Janet let out a sigh, raising her eyebrows, passing the question to Gary.
"Depends on whom you work for and what you do," he said. "We're researchers. We stick to our project and don't really have much to do with any of the other stuff that goes on."
"You guys work for Anthony Corliss and Maggie Brennan. How's that?"
Gary shrugged. "Maggie's okay."
"She gives me the creeps," Janet said. "She wears that same gray coat and scarf every damn day, hot or cold, rain or shine, it's like a shroud. The woman is in serious need of some color in her life."
"What do you do?" Gary asked.
"My title is director of security."
"What is that?" Janet said. "You're like Homeland Security? Are we going to have to pass through metal detectors and put our liquids in three-ounce containers?"

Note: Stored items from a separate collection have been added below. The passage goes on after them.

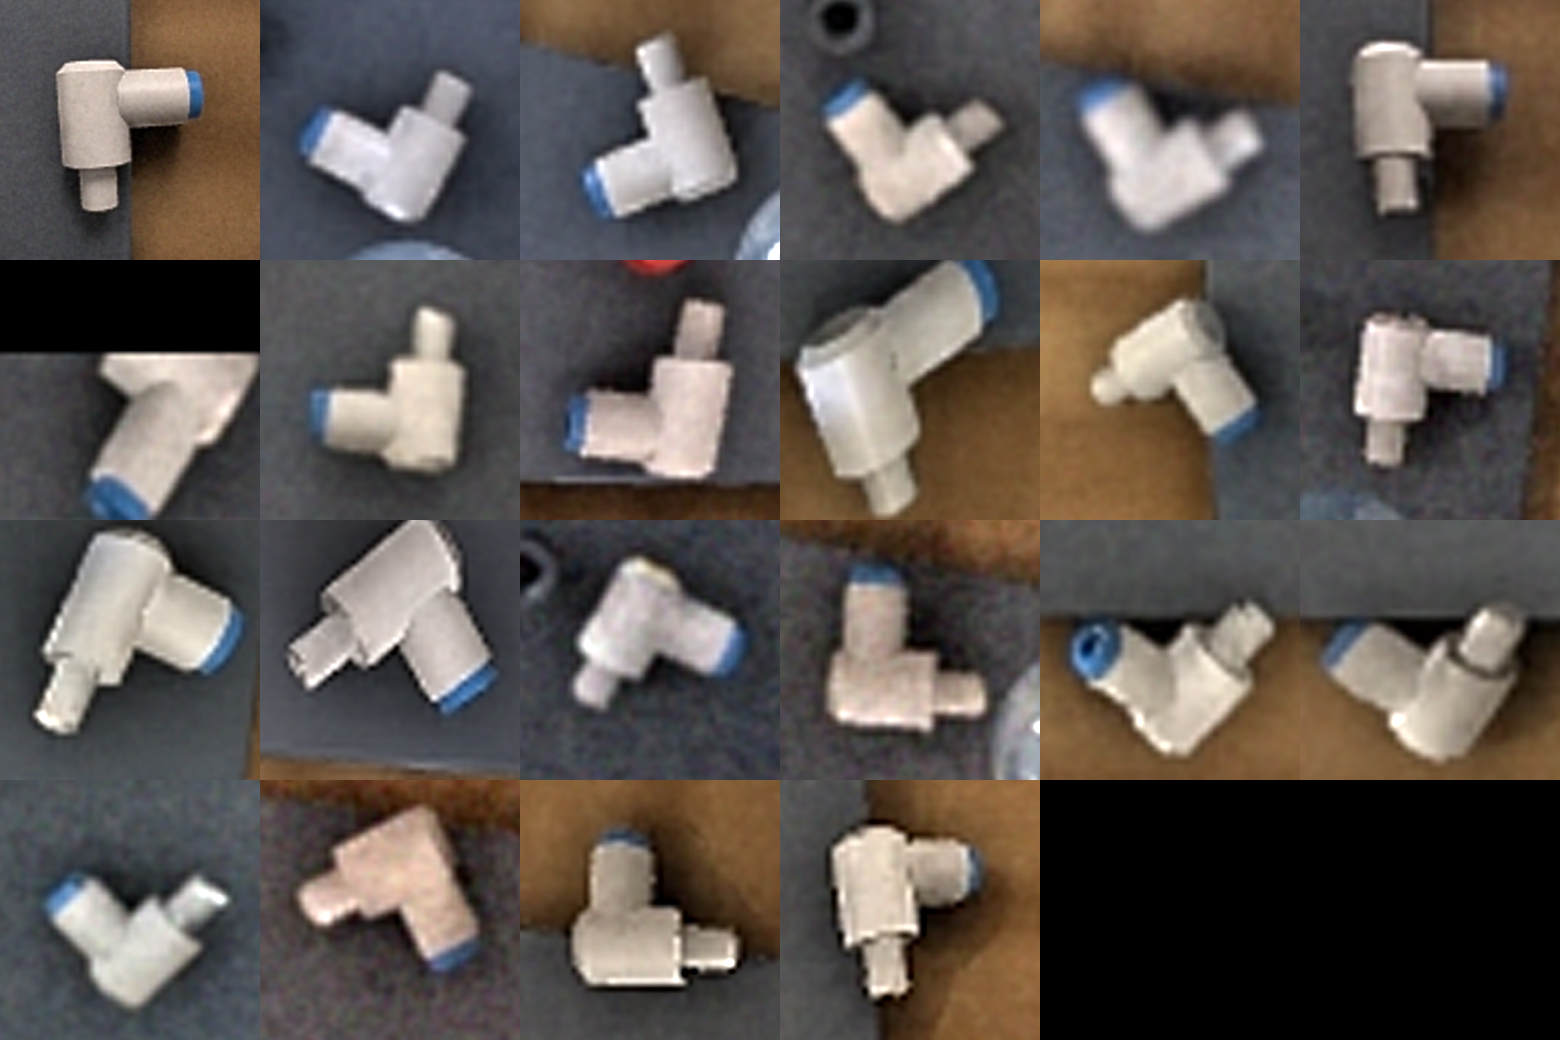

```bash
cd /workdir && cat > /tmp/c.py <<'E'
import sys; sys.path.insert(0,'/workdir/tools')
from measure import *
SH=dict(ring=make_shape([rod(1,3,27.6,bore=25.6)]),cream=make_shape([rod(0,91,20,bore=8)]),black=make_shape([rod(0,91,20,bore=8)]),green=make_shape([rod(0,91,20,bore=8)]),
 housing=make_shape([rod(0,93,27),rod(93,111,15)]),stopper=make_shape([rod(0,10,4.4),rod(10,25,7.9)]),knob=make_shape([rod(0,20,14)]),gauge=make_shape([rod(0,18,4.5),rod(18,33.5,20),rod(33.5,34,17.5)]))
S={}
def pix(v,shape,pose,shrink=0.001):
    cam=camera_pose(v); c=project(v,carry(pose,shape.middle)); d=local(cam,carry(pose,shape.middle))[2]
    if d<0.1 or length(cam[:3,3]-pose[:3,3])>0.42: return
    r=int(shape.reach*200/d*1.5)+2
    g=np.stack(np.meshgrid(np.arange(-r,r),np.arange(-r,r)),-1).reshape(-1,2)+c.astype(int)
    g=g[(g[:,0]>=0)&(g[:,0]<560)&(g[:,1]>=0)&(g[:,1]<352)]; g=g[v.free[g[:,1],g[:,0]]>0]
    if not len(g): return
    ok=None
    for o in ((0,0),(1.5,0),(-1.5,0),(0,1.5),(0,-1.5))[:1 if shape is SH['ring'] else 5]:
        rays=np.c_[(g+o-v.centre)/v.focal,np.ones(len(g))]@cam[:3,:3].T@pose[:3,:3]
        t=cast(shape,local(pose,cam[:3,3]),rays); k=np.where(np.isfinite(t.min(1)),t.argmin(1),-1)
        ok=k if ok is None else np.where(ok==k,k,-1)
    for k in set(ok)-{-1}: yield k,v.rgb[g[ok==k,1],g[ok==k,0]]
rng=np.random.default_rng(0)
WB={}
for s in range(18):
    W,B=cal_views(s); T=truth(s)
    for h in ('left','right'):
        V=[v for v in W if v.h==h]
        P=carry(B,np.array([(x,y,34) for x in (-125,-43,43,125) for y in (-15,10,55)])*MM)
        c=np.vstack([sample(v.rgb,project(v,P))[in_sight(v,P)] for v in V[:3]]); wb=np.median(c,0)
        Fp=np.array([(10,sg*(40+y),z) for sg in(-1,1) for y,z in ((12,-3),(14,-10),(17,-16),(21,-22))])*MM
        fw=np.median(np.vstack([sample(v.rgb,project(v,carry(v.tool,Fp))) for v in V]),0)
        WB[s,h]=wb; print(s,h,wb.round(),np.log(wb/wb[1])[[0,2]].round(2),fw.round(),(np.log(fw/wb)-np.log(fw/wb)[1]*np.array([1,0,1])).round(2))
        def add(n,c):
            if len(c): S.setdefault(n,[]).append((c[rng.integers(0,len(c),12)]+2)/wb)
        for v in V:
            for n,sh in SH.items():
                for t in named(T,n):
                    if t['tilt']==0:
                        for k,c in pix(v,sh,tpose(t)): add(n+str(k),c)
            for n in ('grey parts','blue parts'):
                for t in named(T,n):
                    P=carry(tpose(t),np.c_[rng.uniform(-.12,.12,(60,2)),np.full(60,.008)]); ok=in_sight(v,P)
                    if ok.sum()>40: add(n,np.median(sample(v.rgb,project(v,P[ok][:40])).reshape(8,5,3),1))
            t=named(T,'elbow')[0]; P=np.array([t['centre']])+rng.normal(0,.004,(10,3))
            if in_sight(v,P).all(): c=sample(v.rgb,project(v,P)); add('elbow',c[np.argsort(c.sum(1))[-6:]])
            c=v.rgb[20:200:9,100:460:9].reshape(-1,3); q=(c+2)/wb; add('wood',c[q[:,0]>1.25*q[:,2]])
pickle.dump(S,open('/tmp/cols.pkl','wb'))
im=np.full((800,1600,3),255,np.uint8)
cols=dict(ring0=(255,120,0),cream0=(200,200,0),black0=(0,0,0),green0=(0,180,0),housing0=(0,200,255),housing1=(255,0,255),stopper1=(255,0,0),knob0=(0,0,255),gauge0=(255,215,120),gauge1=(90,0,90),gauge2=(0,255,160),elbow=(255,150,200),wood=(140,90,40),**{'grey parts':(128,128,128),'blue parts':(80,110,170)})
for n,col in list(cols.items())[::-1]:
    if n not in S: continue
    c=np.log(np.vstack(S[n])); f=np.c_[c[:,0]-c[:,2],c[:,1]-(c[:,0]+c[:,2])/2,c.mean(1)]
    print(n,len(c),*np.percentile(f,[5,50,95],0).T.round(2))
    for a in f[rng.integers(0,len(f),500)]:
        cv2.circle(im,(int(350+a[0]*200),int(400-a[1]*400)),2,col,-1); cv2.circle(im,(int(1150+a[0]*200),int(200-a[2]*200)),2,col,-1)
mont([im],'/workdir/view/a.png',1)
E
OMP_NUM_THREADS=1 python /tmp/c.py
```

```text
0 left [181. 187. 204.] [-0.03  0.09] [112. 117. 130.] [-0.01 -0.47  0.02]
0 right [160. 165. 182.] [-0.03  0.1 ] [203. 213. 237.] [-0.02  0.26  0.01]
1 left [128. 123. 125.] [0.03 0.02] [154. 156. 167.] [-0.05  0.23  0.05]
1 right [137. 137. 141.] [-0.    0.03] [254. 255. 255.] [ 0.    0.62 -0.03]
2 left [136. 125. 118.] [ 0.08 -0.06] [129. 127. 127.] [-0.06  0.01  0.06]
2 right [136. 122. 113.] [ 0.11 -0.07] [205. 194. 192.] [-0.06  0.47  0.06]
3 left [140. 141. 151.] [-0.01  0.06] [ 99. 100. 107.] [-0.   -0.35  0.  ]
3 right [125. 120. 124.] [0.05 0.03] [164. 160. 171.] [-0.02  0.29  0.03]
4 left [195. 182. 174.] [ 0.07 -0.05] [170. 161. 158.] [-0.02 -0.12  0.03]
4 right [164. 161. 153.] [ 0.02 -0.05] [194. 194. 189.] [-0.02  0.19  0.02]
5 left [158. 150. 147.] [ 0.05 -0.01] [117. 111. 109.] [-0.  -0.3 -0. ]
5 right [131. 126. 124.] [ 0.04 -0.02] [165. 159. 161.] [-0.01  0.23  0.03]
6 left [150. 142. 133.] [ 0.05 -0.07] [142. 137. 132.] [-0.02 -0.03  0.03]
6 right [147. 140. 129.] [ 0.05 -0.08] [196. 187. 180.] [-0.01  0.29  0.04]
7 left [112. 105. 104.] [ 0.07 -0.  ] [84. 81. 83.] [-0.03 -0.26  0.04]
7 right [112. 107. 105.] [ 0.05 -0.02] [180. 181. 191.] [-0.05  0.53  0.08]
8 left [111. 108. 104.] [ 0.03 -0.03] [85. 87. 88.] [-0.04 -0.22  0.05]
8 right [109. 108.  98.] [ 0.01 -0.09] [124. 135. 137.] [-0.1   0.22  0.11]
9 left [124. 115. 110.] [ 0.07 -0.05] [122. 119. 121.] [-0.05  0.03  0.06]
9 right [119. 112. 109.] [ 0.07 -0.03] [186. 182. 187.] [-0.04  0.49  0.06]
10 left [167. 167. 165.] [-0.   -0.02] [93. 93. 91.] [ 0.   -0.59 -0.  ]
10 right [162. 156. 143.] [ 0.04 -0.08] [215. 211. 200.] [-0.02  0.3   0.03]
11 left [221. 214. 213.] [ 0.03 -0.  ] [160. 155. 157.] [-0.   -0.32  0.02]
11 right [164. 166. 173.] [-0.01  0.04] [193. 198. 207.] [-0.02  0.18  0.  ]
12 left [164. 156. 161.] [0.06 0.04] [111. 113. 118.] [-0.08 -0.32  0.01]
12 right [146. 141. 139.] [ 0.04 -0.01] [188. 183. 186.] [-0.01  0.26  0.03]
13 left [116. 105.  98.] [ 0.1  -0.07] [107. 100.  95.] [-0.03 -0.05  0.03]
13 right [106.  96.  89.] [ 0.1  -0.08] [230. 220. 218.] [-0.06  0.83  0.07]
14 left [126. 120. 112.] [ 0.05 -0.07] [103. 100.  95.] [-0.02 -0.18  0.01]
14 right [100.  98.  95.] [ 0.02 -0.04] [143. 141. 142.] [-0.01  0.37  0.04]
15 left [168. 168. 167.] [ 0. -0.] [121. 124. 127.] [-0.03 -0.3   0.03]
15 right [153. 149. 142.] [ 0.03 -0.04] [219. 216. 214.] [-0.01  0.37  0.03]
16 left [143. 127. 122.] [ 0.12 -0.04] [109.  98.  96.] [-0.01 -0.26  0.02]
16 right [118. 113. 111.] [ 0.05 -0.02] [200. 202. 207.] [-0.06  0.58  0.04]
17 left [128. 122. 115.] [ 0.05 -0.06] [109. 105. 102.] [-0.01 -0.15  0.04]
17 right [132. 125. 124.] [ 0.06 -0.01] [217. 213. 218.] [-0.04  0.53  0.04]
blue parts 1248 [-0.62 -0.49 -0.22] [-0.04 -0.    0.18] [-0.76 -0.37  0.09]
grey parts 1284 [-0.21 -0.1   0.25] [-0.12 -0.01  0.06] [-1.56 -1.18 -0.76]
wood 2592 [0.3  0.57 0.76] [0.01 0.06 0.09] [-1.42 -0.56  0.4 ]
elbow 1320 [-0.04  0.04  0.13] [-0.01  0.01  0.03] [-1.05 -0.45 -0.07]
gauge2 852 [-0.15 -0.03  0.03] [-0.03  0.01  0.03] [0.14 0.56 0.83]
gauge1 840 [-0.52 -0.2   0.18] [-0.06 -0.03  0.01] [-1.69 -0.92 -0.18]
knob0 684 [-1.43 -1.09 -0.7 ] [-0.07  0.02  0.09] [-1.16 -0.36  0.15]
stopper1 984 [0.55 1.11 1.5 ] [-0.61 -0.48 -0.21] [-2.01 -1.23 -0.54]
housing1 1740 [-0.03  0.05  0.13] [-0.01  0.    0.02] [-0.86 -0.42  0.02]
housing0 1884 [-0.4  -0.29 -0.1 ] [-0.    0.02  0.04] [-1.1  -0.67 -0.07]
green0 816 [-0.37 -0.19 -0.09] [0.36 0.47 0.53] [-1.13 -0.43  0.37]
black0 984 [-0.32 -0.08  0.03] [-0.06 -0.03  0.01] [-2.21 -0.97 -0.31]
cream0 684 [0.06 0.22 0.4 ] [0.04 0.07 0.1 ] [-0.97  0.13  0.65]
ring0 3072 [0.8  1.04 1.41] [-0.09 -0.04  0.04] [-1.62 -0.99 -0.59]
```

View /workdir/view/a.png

"Not unless we turn this place into an airport."
"What then?" Janet asked, giving me a microscopic look, daring me to be straight with her.
"Depends on the situation. Could be something as simple as making sure the institute's intellectual property is protected. And, it could be more complicated, like making certain that no one who volunteers to participate in an institute research project gets hurt."
"Like Tom Delaney and Regina Blair," Gary said.
I nodded. "Like them."
Janet slammed her palm on her desk, glaring at Gary. "I told you we shouldn't have come
here."
He threw his arms up. "Like we had another choice."
"What am I missing?" I asked. "Were you drafted or did you enlist?"
Gary answered. "You have any idea how hard it is to get into a decent graduate PhD program in psychology? Let me tell you. It's harder to get in to than law school, medical school, or business school. The numbers will make you faint. Plus, you apply to work with a specific professor as much as the university. We were lucky. Corliss took both of us to work in his lab at Wisconsin. The odds against that happening were astronomical."
"And then he left Wisconsin to work here," I said.
"Exactly," Janet said. "And we were screwed. We'd finished our master's but we still had another three years for our doctorates."
"Couldn't you have stayed and worked in another lab or transferred to another school?"
"Not after what happened."
I waited for one of them to volunteer the details, letting the uneasy silence ask the question. Gary filled the void.
"We were doing the same kind of research at Wisconsin as we're doing here, running the same kind of subjects, doing the lucid dreaming training. All the subjects were undergrads. They did it for extra credit. One of the volunteers, a girl, drowned in Lake Mendota. Her parents claimed she committed suicide and sued the university, said we should have known she was suicidal and referred her for treatment. The university wrote a big, fat check to her parents and shut down Corliss's lab."
"Where's Lake Mendota?"
"Not far from Madison, where the university is."
"Did she leave a note?"
Janet answered. "No. No note."
"You said you used the same protocols at Wisconsin as you do here. Did that include videotaping subjects about their dreams?" They both gave me sharp, questioning looks. "Anthony Corliss told me about the videos," I said, hoping that would satisfy them.